HBO Celebrates Ann Richards With 'All About Ann' So Here's a Quick History Crash Course
Some women are so amazing they can inspire both a Broadway play and an HBO documentary. And Ann Richards certainly deserves HBO's (and everyone else's) attention. A Texas governor with a silver-tongue and undying ambition, she rejected the notion that she ought to do the traditional housewife thing and instead set her sights on changing the face of politics for women forever. Richards might have lost her battle with esophageal cancer in 2006 at 73 years old, but her dry wit and sheer awesomeness continue to live on.

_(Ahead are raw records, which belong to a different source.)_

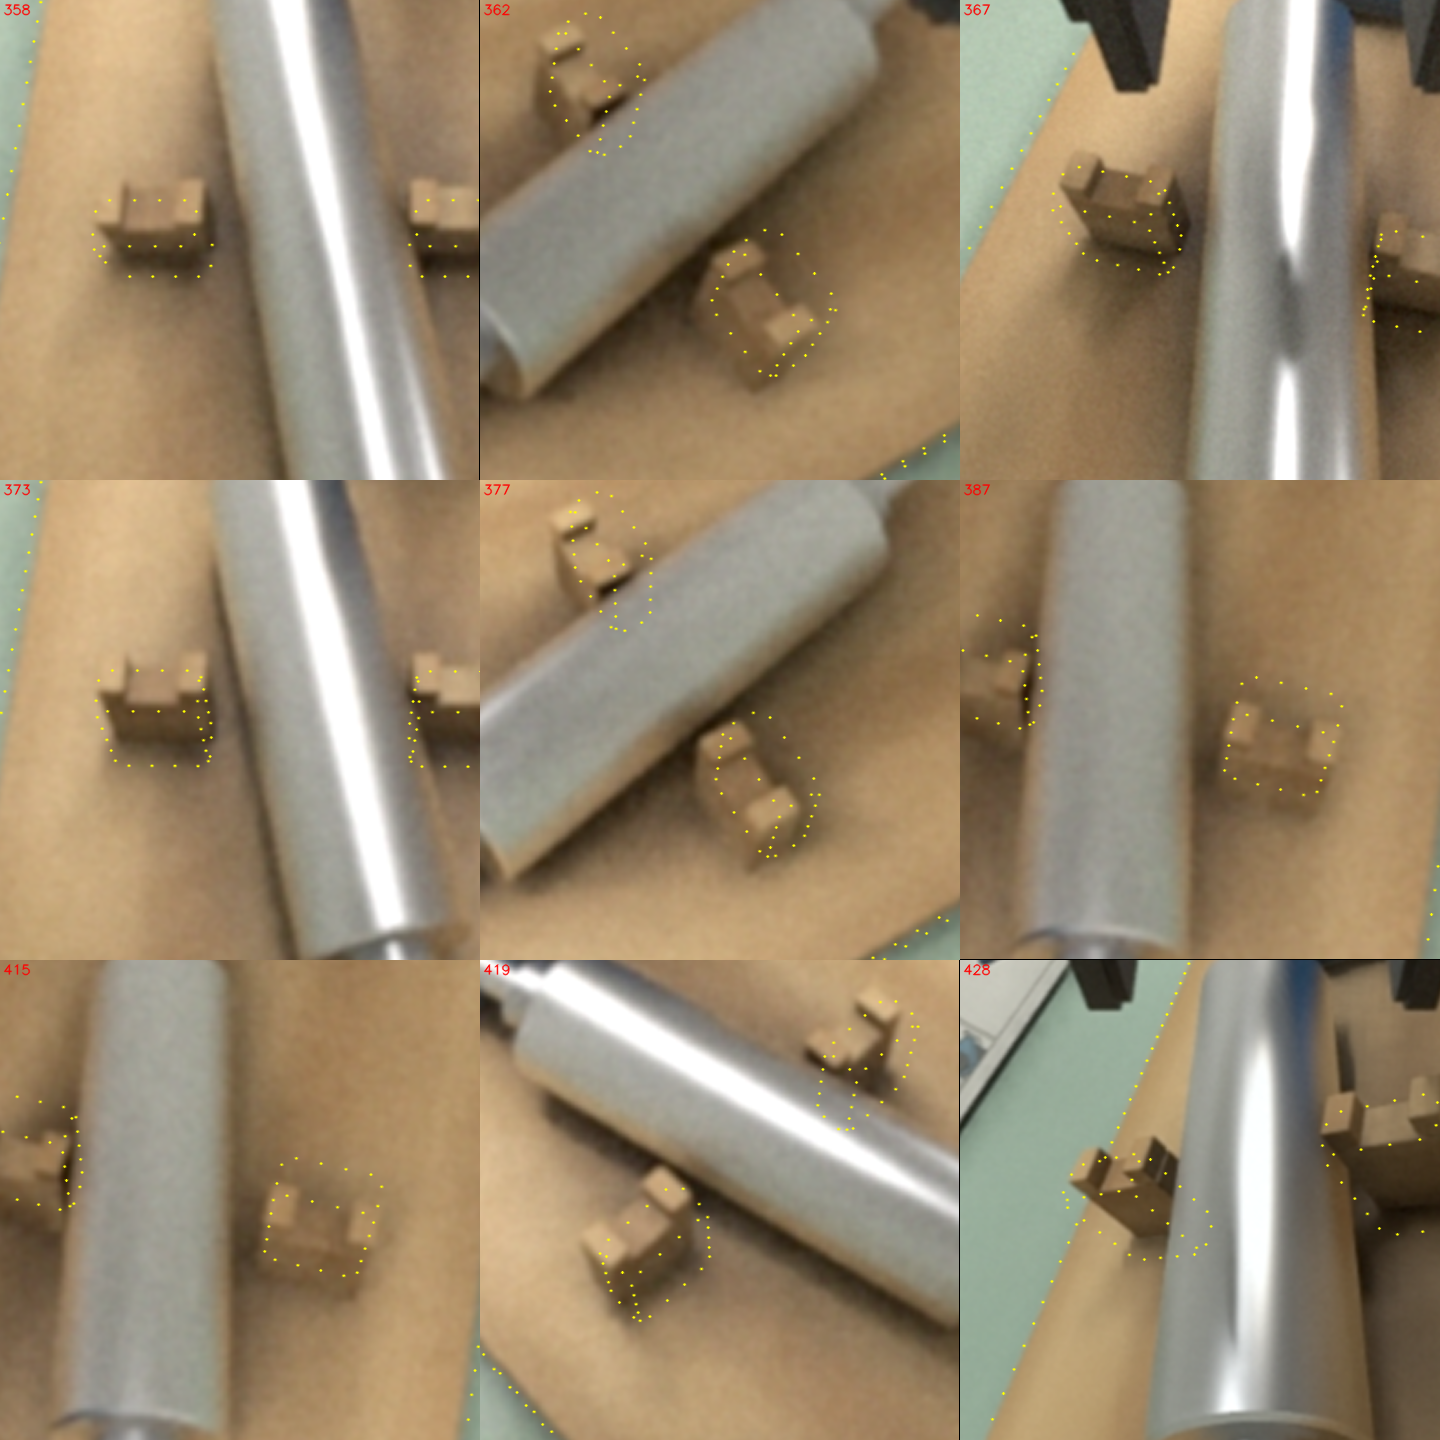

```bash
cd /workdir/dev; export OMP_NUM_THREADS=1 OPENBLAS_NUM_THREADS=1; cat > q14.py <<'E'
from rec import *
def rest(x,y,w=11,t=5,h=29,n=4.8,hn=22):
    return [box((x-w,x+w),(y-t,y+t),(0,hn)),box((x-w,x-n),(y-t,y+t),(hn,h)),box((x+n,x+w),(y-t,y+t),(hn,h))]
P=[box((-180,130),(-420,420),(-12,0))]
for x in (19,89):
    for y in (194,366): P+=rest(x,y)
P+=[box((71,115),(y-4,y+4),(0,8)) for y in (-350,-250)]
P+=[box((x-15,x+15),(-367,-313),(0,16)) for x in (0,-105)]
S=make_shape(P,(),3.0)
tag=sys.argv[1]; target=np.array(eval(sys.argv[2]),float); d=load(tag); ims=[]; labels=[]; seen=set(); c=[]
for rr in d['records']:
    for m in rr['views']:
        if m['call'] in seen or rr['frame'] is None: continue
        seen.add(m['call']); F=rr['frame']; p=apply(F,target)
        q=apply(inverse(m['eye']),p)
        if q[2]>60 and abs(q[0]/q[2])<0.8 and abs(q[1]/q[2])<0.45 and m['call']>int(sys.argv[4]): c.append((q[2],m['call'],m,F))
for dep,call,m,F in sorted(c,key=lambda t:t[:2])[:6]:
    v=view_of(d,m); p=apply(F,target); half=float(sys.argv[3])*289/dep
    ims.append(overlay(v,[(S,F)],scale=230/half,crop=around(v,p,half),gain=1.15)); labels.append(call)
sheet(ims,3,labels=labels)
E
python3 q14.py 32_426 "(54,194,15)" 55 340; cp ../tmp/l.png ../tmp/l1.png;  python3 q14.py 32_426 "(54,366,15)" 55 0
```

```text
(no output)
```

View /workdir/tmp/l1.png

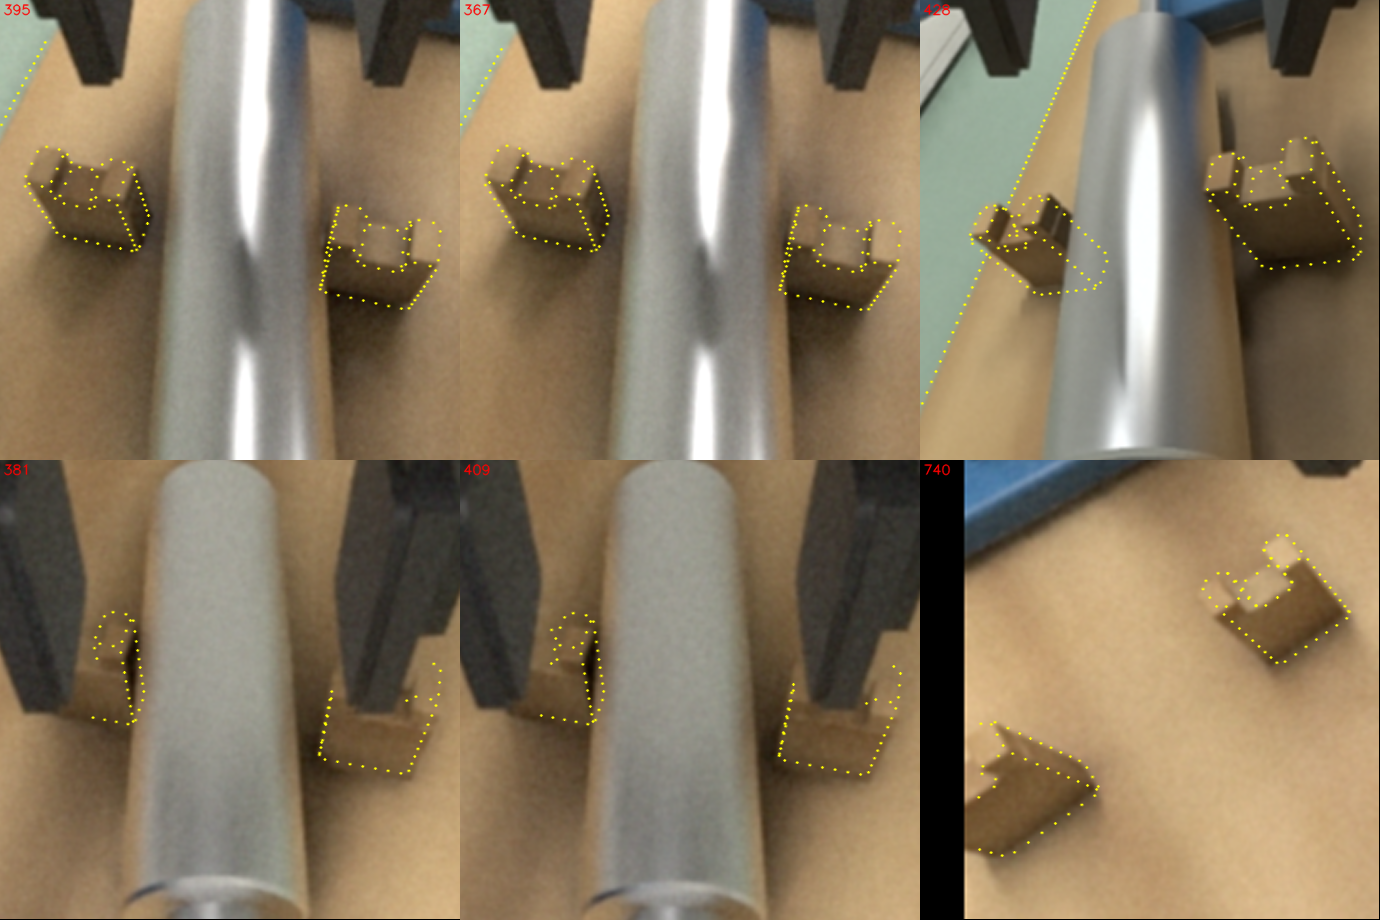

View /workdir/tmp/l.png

Before All About Ann, the documentary that will take us inside her life and political career, airs Monday at 9 PM ET, let's learn a bit about what makes Richards such an incredible female figure — not only in politics, but in life in general. Richards was so unbelievably cool.
She poked fun at George Bush Sr. every chance she got.
Richards might have been a little intimidated to give the keynote speech at the 1988 Democratic convention, but she never let them see her sweat — least of all George H.W. Bush, her competitor.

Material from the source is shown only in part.